Mauricio Mina

Personal information
- Full name: Mauricio Mina Quintero
- Date of birth: 24 August 1982 (age 43)
- Place of birth: Caloto, Colombia
- Height: 1.82 m (6 ft 0 in)
- Position(s): Striker

Youth career
- Deportes Tolima

Senior career*
- Years: Team / Apps / (Gls)
- 2006: Depor
- 2006: Envigado / 5 / (0)
- 2007–2010: Depor
- 2011–2014: Deportivo Pasto / 130 / (32)
- 2015: Águilas Doradas / 14 / (2)
- 2015: Boyacá Chicó / 9 / (1)
- 2016: Orsomarso / 12 / (2)

International career^{‡}
- 2014: Equatorial Guinea / 1 / (1)

= Mauricio Mina =

Equatoguinean footballer (born 1982)

Mauricio Mina Quintero (born 24 August 1982) is a former professional footballer who last played as a striker for Orsomarso of the Categoría Primera B in Colombia.
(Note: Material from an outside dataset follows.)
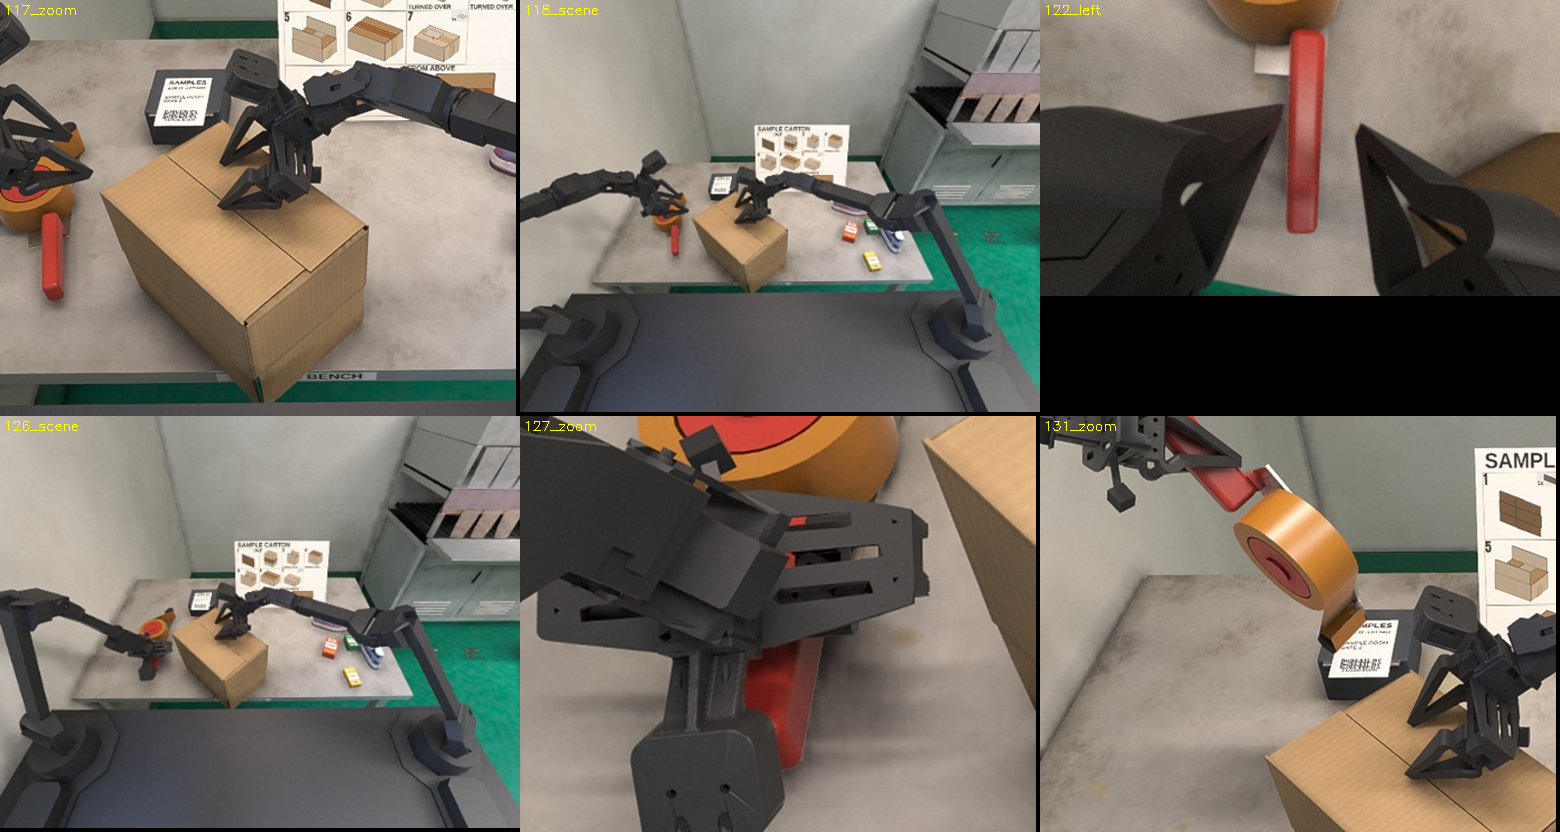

Born in Colombia, he played for the Equatorial Guinea national team.

==National team==
Mina was going to represent Equatorial Guinea for the first time in May–June 2014. Like other Colombian players participating in this national team, Mina is of Black African descent, but has no tangible links with the country. He was renamed as Mauricio Ondo Mosquera.

He has scored twice in an unofficial friendly against Equatoguinean club Deportivo Ebenezer on 14 May 2014. His international debut was against Mauritania on 1 June 2014, scoring the first of three goals, for the 2015 Africa Cup of Nations qualifiers.